Daya Motor

Permintaan Kartu AK-1 Meningkat 9 Persen Jelang Pertengahan Tahun, Didominasi Lulusan SMA/SMK

Permintaan Kartu AK-1 Meningkat 9 Persen Jelang Pertengahan Tahun, Didominasi Lulusan SMA/SMK

Yusuf Kurniawan jelaskan ada trend kenaikan pembuatan kartu AK-1 di bulan Mei dan diprediksi berlanjut kenaikannya bulan Juni dan Juli-Abdullah-radarcirebon

CIREBON, RADARCIREBON.COM – Dinas Tenaga Kerja dan Transmigrasi (Disnakertrans) mencatat adanya tren kenaikan pada pembuatan Kartu AK-1 atau Kartu Tanda Pencari Kerja (Kartu Kuning). Tercatat sejak Januari hingga Mei, jumlah pembuat kartu tersebut mencapai 915 orang.

Pengantar Kerja Ahli Muda Dinas Tenaga Kerja Kota Cirebon, Yusuf Kurniawan, menjelaskan bahwa untuk pembuatan kartu AK-1 saat ini menunjukkan pertumbuhan positif jika dibandingkan dengan periode yang sama pada tahun sebelumnya.

Menurut Yusuf, ada kenaikan sekitar 9 persen untuk pembuatan Kartu AK-1 di tahun ini. Sedangkan Tahun lalu, dari bulan Januari hingga Mei berada di angka 838 orang, sementara tahun sekarang sudah mencapai 915 orang.

“Kenaikannya mencapai 9 persen dibandingkan tahun 2025," ujar Yusuf saat memberikan keterangan di ruang kerjanya, Rabu (3/6).

BACA JUGA:Pemkab Majalengka Sumbang Rp3,67 Miliar untuk 8 Parpol, PDI Perjuangan Terbesar

Menurutnya, lonjakan paling signifikan terjadi pada bulan Mei dengan jumlah pemohon mencapai sekitar 380 orang. Kenaikan ini diprediksi masih akan terus berlangsung selama beberapa bulan ke depan seiring dengan masa kelulusan sekolah.

Begitu juga untuk bulan Juni dan Juli, kata Yusuf,  dipastikan masih ada kenaikan,  karena biasanya siklus pembuatan AK-1 ini meningkat dalam rentang tiga bulan, yaitu Mei, Juni, dan Juli.

“Nanti grafiknya baru akan mulai melandai kembali pada bulan Agustus hingga Desember," terangnya
Yusuf menerangkan berdasarkan data yang dihimpun, mayoritas pemohon Kartu AK-1 didominasi oleh lulusan tingkat SMA/SMK sederajat. Di posisi kedua disusul oleh lulusan sarjana (S1), sementara sisanya berasal dari lulusan SMP dan SD. 

Dan Kartu AK-1 sendiri menjadi dokumen wajib bagi para pencari kerja sebagai kelengkapan administrasi untuk melamar pekerjaan.
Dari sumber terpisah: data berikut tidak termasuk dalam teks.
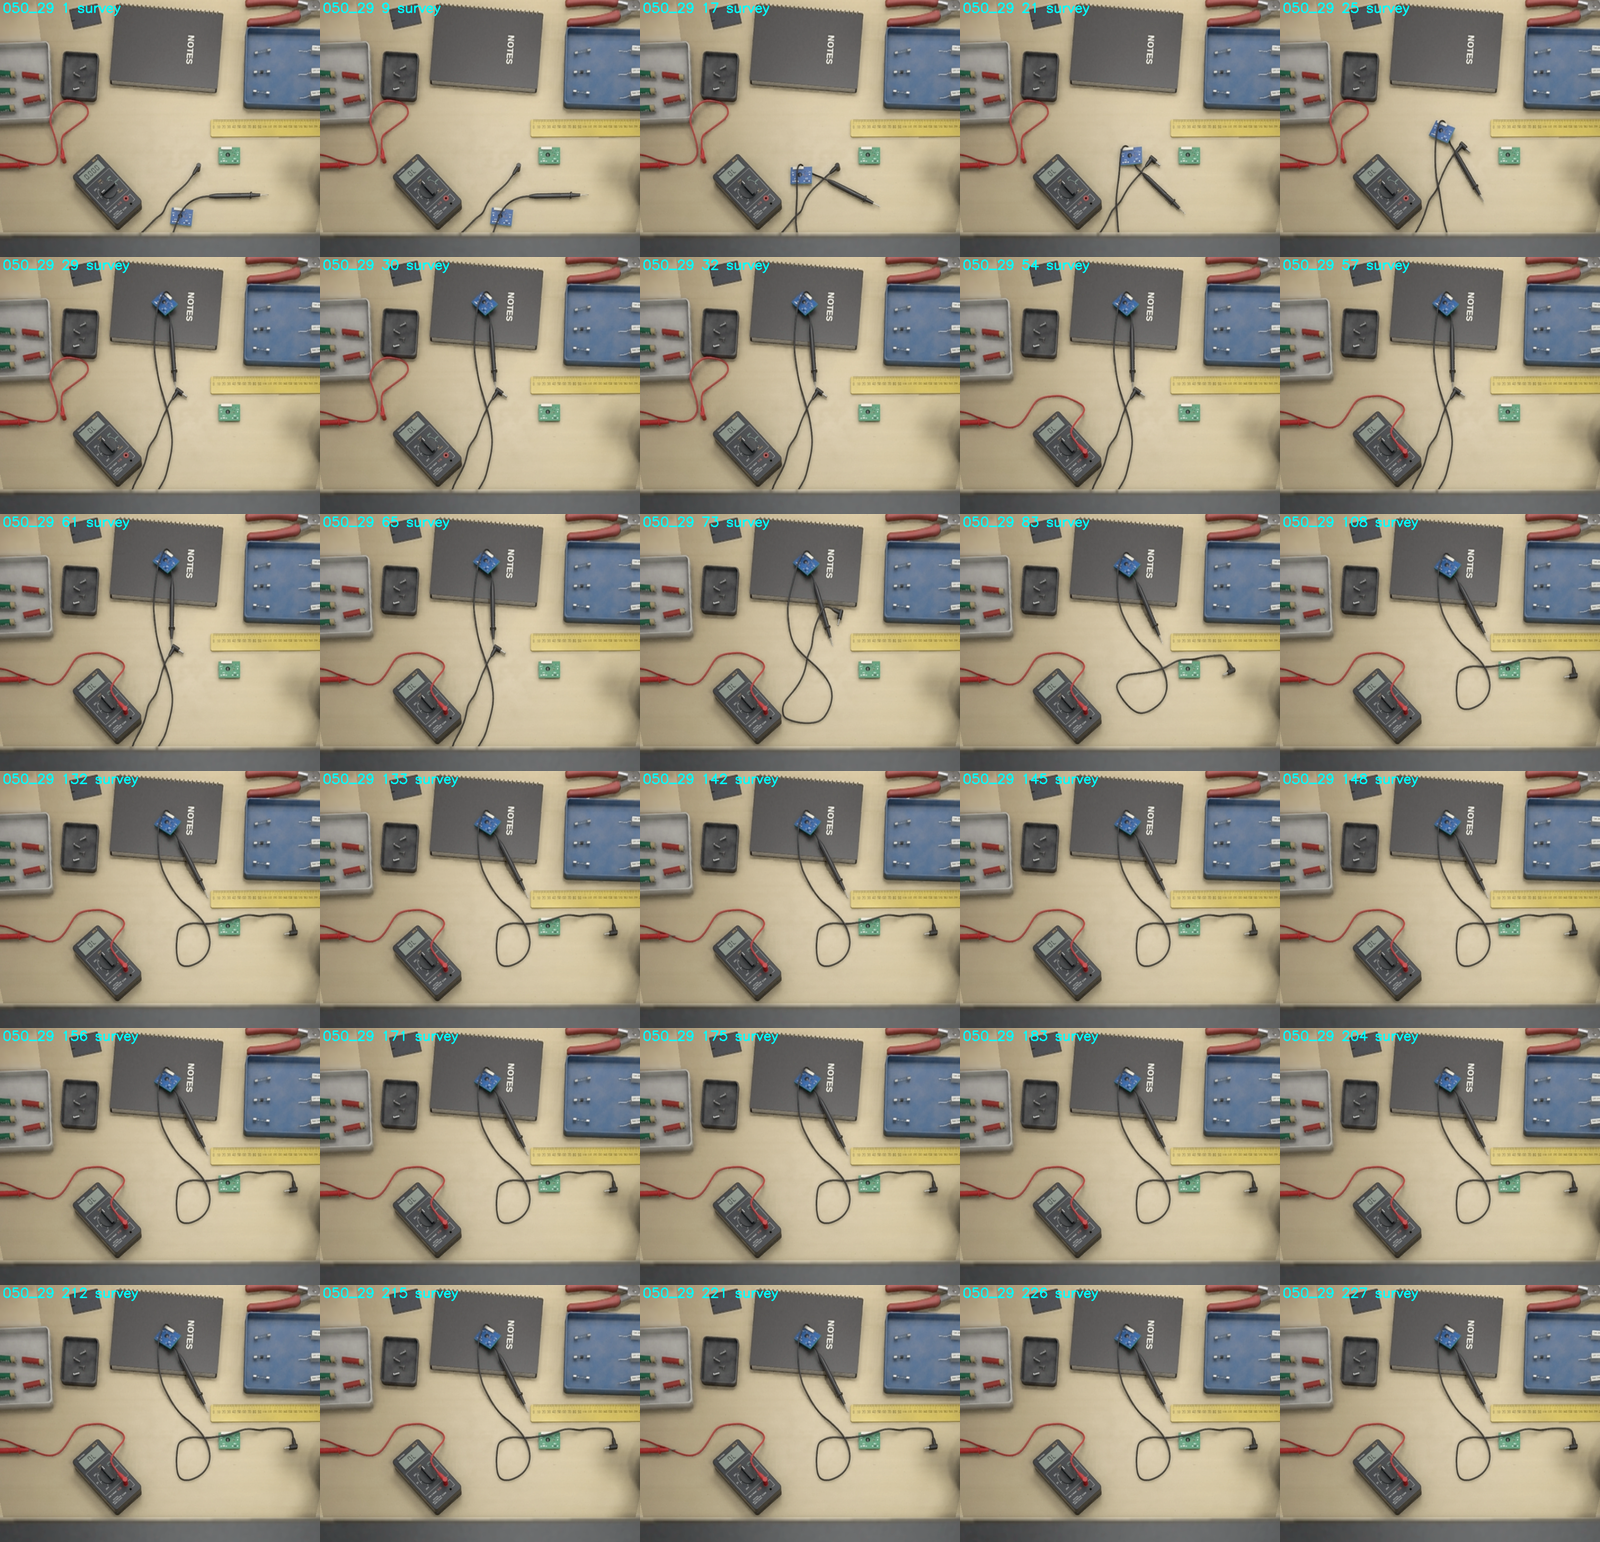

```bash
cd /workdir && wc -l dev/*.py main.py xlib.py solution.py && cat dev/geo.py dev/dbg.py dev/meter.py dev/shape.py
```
BACA JUGA:Masa Sulit Berakhir: 4 Shio Ini Bangkit dan Mengawali Perubahan Juni 2026

Guna mengantisipasi antrean dan mempercepat proses pelayanan, Yusuf mengimbau kepada masyarakat untuk melakukan pendaftaran secara mandiri terlebih dahulu melalui sistem daring.

"Kami menyarankan agar para pencari kerja mendaftar secara online terlebih dahulu melalui situs siapkerja.kemnaker.go.id. Di sana pemohon bisa mengisi data diri dengan lengkap, sehingga saat datang ke kantor untuk pencetakan kartu prosesnya bisa jauh lebih cepat," bebernya.

Kabid Pelatihan Kerja dan Penempatan Tenaga Kerja, Fatwa Alfatiyah menjelaskan bahwa lonjakan ini terlihat konsisten dari awal tahun hingga memasuki pertengahan tahun.

"Betul, ada peningkatan hampir 9 persen dari tahun sebelumnya untuk periode Januari, Februari, Maret, sampai dengan Juni," ujarnya.

BACA JUGA:Ditahan Kejagung, Sony Sonjaya Tulis Pesan untuk Kepala BGN Baru, Begini Kata-katanya

Lebih jauh Fatwa menambahkan, bahwa salah satu faktor utama pemicu lonjakan ini adalah banyaknya momentum kelulusan sekolah maupun perguruan tinggi. Para pencari kerja (pencaker), khususnya para fresh graduate, berbondong-bondong mengurus administrasi ini demi mempersiapkan diri bersaing di dunia kerja.